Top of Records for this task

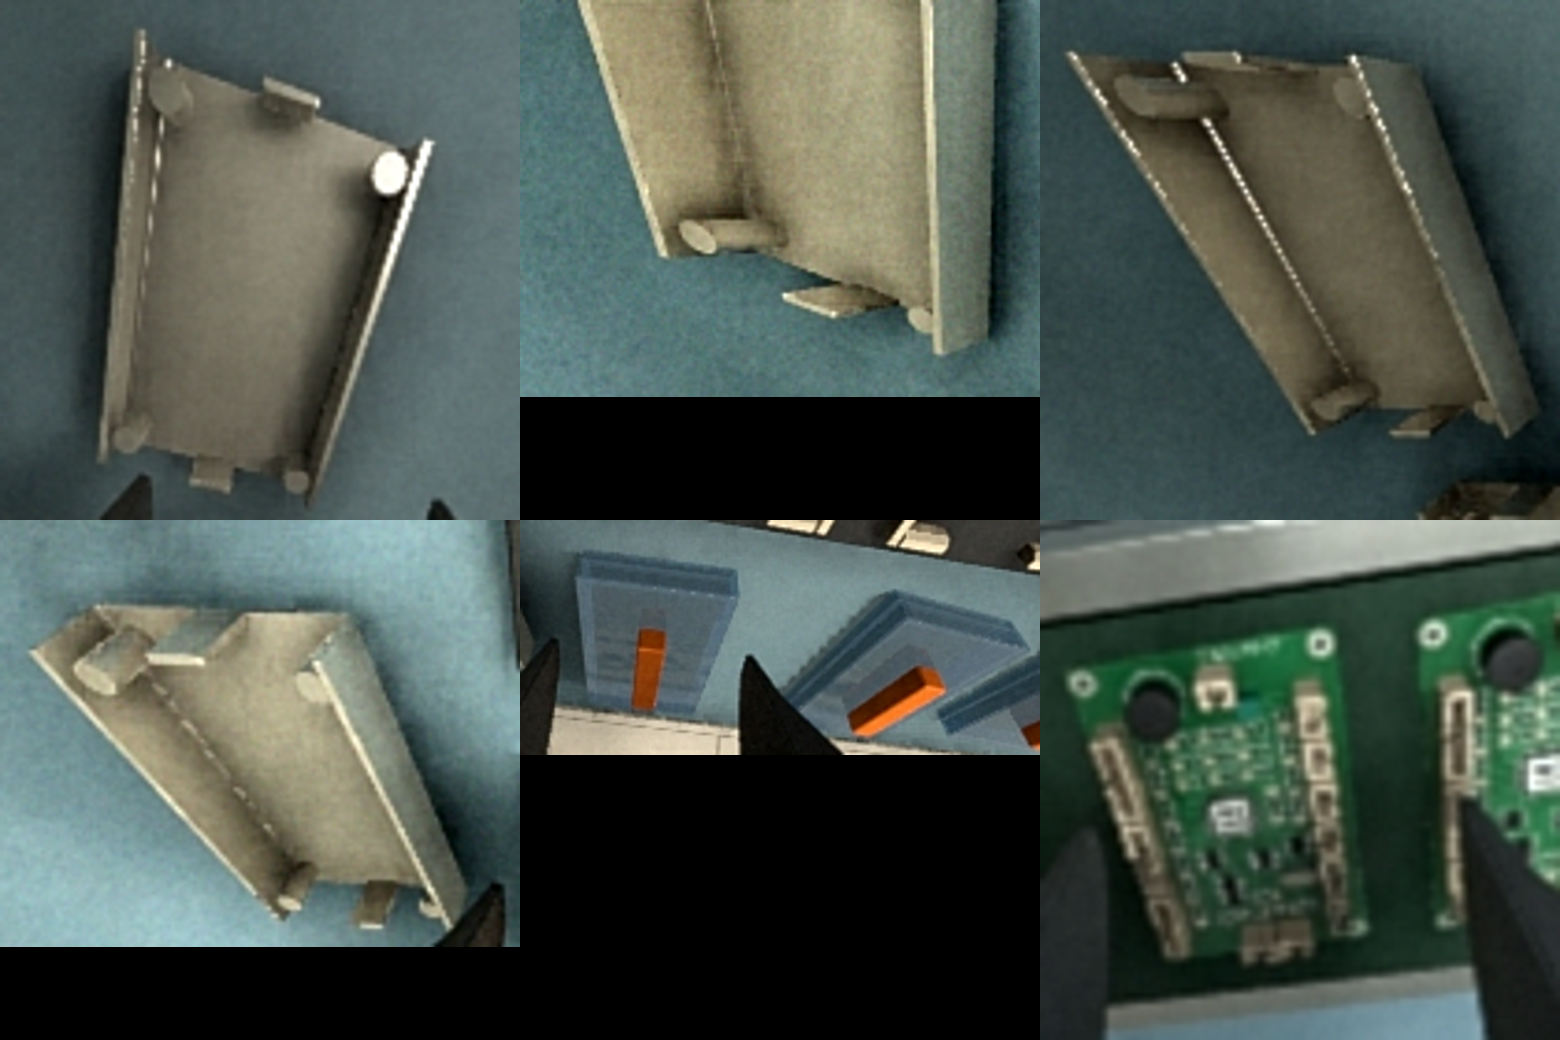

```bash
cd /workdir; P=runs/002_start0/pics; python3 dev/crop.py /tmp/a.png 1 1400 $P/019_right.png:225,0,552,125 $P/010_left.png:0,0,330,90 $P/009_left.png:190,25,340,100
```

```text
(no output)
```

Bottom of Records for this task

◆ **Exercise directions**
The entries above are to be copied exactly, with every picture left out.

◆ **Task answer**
```bash
cd /workdir; P=runs/002_start0/pics; python3 dev/crop.py /tmp/a.png 1 1400 $P/019_right.png:225,0,552,125 $P/010_left.png:0,0,330,90 $P/009_left.png:190,25,340,100
```

```text
(no output)
```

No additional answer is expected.